Passez d’un port à l’autre et laissez-vous guider.
Avant de commencer, il est important de noter que la balade se fait à vélo. Ainsi, à la fin de chaque étape, il sera indispensable de retenir les indications vous permettant d’accéder à l’étape suivante. Prêt ? Alors c’est parti !
Votre point de départ se situe au 62 route Principale-du-Port, devant l’agence de Gennevilliers, l’une des quatre agences portuaires de HAROPA PORT.

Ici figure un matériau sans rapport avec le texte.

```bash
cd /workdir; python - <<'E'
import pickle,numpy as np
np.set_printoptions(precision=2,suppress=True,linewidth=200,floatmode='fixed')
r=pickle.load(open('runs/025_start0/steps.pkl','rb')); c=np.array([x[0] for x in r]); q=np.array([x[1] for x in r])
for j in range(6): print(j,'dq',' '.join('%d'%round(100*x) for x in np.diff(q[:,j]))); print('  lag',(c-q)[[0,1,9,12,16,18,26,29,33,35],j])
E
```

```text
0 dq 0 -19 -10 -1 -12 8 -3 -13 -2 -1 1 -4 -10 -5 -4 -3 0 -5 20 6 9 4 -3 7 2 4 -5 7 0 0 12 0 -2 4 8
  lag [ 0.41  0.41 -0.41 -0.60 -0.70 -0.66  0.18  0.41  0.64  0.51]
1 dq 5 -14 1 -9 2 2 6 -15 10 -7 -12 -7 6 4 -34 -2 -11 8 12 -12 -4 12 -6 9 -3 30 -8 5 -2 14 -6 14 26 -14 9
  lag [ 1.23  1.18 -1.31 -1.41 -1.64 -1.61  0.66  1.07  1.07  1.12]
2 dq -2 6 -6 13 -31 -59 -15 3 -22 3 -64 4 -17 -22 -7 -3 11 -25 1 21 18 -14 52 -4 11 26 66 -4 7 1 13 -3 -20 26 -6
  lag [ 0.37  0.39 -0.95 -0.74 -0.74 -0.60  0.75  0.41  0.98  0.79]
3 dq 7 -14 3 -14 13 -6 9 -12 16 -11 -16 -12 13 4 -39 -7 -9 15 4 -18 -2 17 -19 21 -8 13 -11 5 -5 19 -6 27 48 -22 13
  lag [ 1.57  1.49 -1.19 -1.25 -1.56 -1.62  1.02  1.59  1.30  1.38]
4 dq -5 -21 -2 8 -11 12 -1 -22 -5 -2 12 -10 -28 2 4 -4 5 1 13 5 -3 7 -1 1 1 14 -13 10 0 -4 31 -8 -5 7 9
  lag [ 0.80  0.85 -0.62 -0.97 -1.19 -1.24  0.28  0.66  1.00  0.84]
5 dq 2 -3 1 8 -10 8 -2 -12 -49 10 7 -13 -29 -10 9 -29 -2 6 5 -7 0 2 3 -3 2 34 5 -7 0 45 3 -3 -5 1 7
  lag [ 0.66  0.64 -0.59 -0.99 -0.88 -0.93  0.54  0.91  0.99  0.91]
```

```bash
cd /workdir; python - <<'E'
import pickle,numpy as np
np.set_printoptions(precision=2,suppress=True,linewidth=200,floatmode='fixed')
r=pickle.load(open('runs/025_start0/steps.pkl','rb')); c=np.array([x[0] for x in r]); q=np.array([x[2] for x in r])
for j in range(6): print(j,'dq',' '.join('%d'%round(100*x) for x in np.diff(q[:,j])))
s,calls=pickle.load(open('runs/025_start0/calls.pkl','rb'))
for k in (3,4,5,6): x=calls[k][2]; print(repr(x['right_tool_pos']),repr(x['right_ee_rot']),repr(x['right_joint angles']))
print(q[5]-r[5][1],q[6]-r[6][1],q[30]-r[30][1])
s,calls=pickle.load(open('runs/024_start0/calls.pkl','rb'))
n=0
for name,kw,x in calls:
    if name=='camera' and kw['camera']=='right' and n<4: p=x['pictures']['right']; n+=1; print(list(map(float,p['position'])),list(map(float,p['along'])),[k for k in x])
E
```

Si vous arrivez depuis le pont d’Argenteuil, n’hésitez pas à marquer une pause : la vue qui s’offre depuis ce point surplombe le terminal à conteneurs opéré par Paris Terminal et mérite le détour.

©HAROPA PORT / Laurent Guichardon
Devant l’agence de Gennevilliers, posez votre vélo et placez-vous face au bâtiment, facilement identifiable grâce à l’horloge qui le surplombe.
Construite dans les années 1960 par un disciple d’Auguste Perret, l’agence de Gennevilliers partage son histoire avec d’autres réalisations emblématiques : l’architecte a également conçu les locaux de l’entreprise Safran, un peu plus loin dans la ville, et a participé à la reconstruction du Havre – dont le port est, en quelque sorte, le « frère » de celui de Gennevilliers.
Une histoire qui s’écrit à la fois le long de la piste cyclable… et au fil de la Seine.
Gennevilliers, dont HAROPA PORT a la gestion, est la première plateforme multimodale de la région francilienne. Impressionnant n’est-ce pas ?
Pour des raisons de sécurité, certaines zones ne sont pas accessibles au grand public.
Mais, au fil de votre promenade, vous pourrez apercevoir des centaines de conteneurs. Ces boîtes métalliques, qui transportent des marchandises du monde entier, arrivent ou repartent vers les ports du Havre ou de Rouen. Le plus souvent possible, elles empruntent la Seine : pour cela, elles sont chargées sur des barges fluviales qui peuvent remplacer jusqu’à 250 camions !
Céréales, ciment, déchets à recycler, pièces détachées… une multitude de marchandises transite par les quais. Le port de Gennevilliers est une plateforme multimodale, cela signifie qu’on y combine plusieurs modes de transport – ici, le fer, le fleuve, la route et le transport par oléoduc, tout en facilitant le passage des marchandises d’un mode de transport à un autre.
C’est une immense fourmilière de 400 hectares dans laquelle sont répartis six bassins que l’on appelle des darses. Le site regroupe 8 000 emplois pour 250 entreprises spécialisées dans le BTP, l’agroalimentaire, l’environnement, l’énergie, le stockage et l’industrie.
L’idée de construire un port dans cette boucle de la Seine remonte à 1910. À l’époque, l’ingénieur responsable des avant-projets se nomme Fulgence Bienvenüe. Ce patronyme vous interpelle ? Et pour cause : la station Montparnasse-Bienvenüe à Paris rend hommage à ce polytechnicien qui a consacré 30 ans de sa vie à la construction du métro, à partir de 1898.
À Gennevilliers, les premiers bassins sont creusés à partir de 1928. Les travaux sont interrompus par la Seconde Guerre mondiale. Le 1ᵉʳ septembre 1944, les troupes américaines en prennent possession après avoir chassé l’occupant allemand. Le trafic reprend aussitôt et atteint 45 000 tonnes en 1948, 450 000 tonnes en 1950 et plus d’un million de tonnes en 1960.
Pour en découvrir davantage, placez-vous maintenant dos au bâtiment, prenez la troisième sortie du rond-point sur votre gauche et pédalez environ deux minutes pour rejoindre la piste cyclable Paris-Londres. Votre prochain point d’arrêt se fera à l’entrée de l’arboretum, au 49 route Principale-du-Port : sur votre droite, empruntez la piste qui part derrière les arbres. Des panneaux en acier vous guideront tout au long du parcours.